Le spectacle, destiné à un public à partir de 7 ans, a bénéficié du regard complice, mais qu’on imagine sans concession, d’Élisabeth Saint-Blancat : depuis le temps qu’elle accueille et promeut de jeunes compagnies…

Derrière l’histoire connue de Buck, le chien de traîneau déçu par les hommes, ses soi‑disant meilleurs amis, qui choisit de retourner à la vie sauvage en compagnie des siens, les loups, Jack London évoque avec intensité la cruauté et l’avidité humaines, tout autant que la dureté du monde animal, la loi du plus fort sous toutes ces formes.

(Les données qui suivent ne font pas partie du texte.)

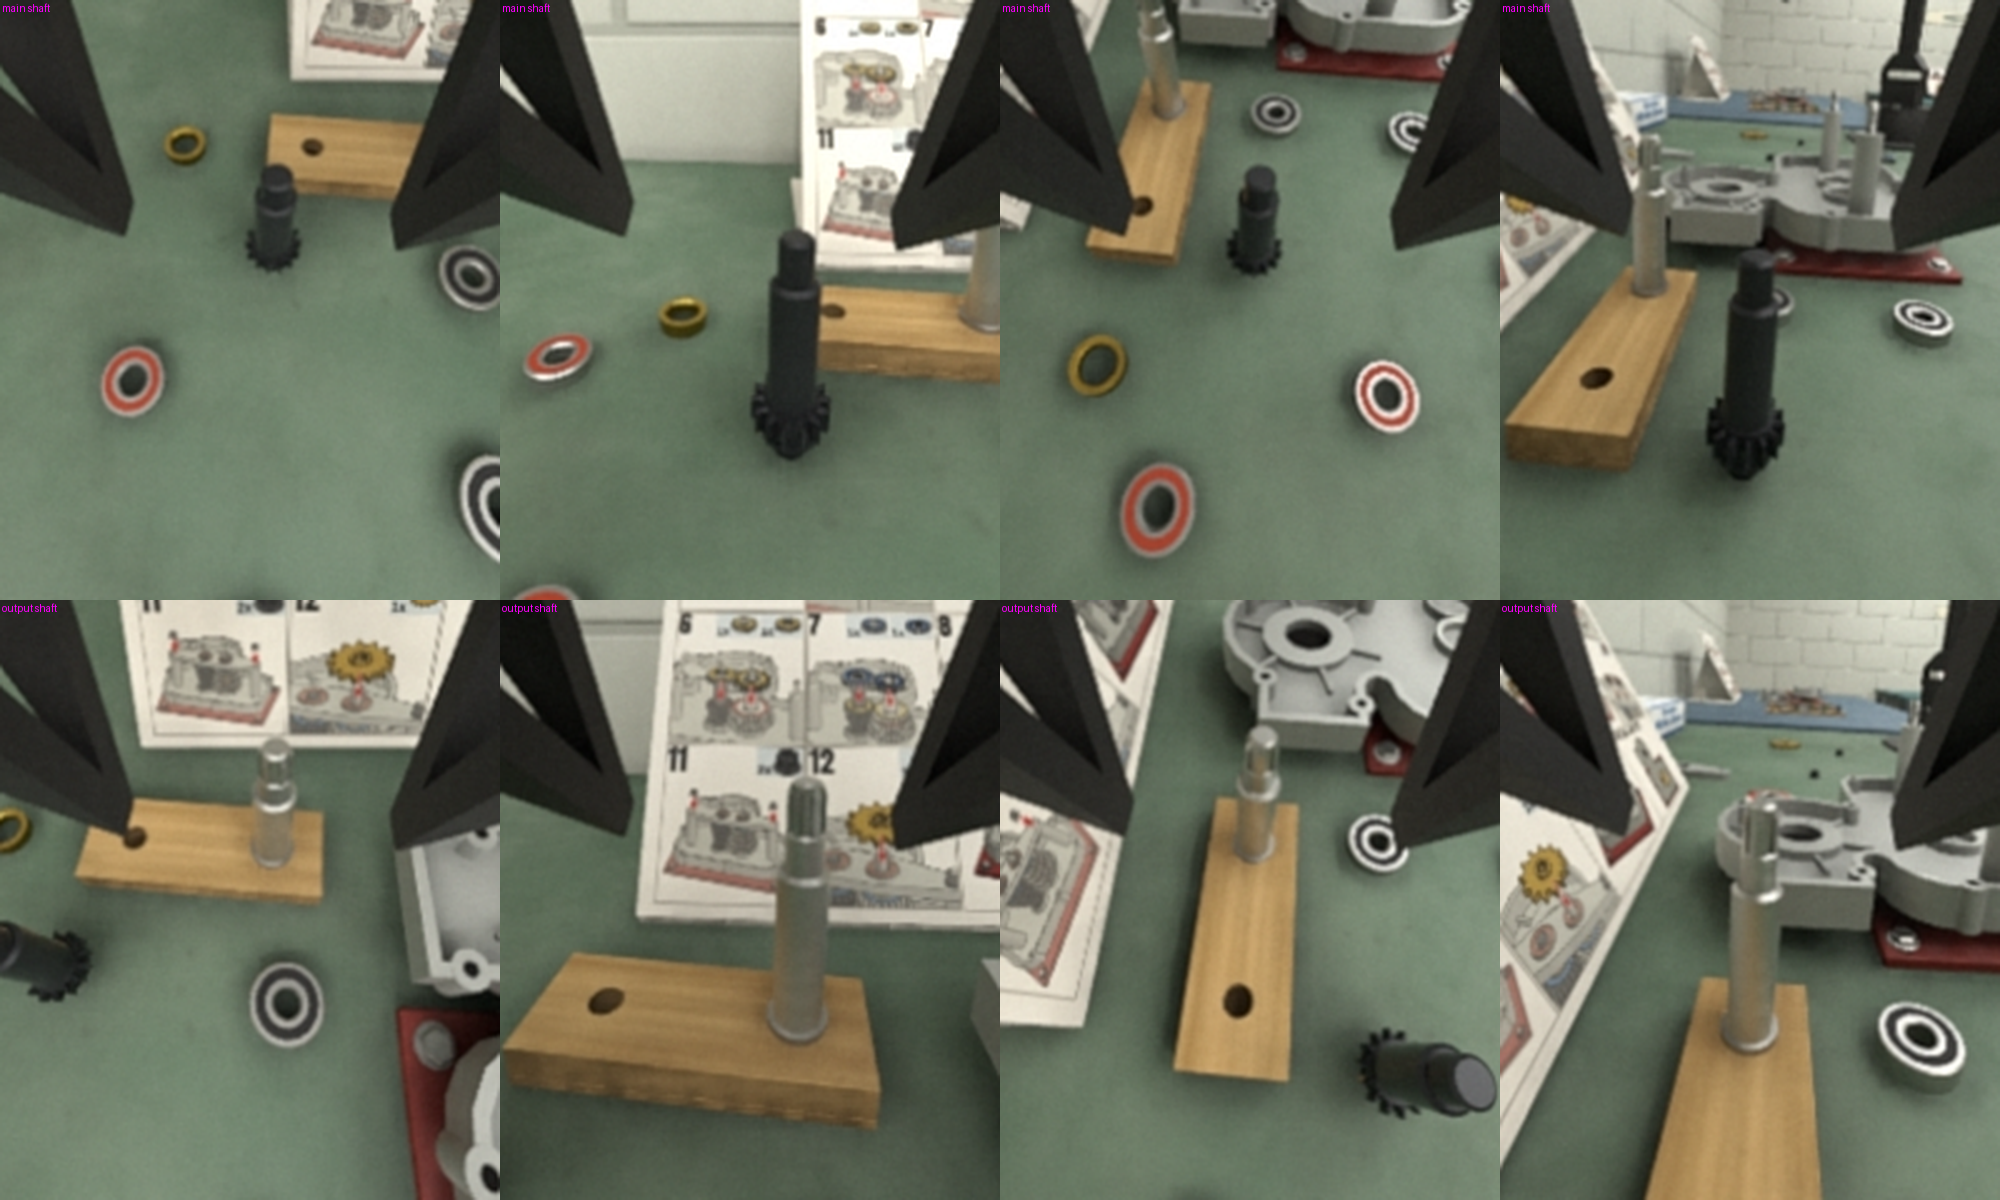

Quentin Dubois, percussionniste membre de Tactus, qui signe ici la mise en scène en propose une version très originale.

Sur le plateau, une immense batterie ornée d’accessoires bizarres, tandis que, derrière un petit bureau surmonté de lampes et d’une caméra, la dessinatrice Marion Cluzel est installée. Ce sont ses mains et le tableau mouvant qu’elles exécutent qui seront projetés sur l’écran en fond de scène (laquelle est vraiment réduite aux Clochards célestes…). À jardin, la musique, très visuelle comme toujours avec les percussions ; à cour, le dessin. Entre les deux, à tour de rôle ou ensemble, ils viendront raconter au public l’histoire de Buck.

Le mariage de l’aquarelle, du jeu et des percussions

Les percussions font vivre évidemment tous les bruits, inquiétants et enchantés, de la forêt, les craquements de la glace, les hurlements des chiens, les claquements des fouets. Pendant ce temps, un décor infiniment délicat aux teintes pastel se dessine, s’efface et se peint à l’aquarelle sous nos yeux. Parfois les chiens sont eux aussi esquissés, parfois Marion Cluzel pose de simples miniatures sur le papier.

L’idée originale de cette mise en scène rend le spectacle incroyablement vivant malgré l’apparente distance introduite par le dessin et l’illustration musicale. C’est que tout est à vue, et surtout rien n’est figé. Parfois la dessinatrice vient dire le texte, parfois un percussionniste passe au dessin, parfois, à des moments particulièrement émouvants, ils se regroupent au centre du plateau, par exemple autour de la tombe de Curly. Ils jouent de leurs divers instruments, dont les sonorités sont si distinctes ; elle fait glisser les soies de son pinceau ; ils nous font partager les secrets de la création en train de naître sous nos yeux.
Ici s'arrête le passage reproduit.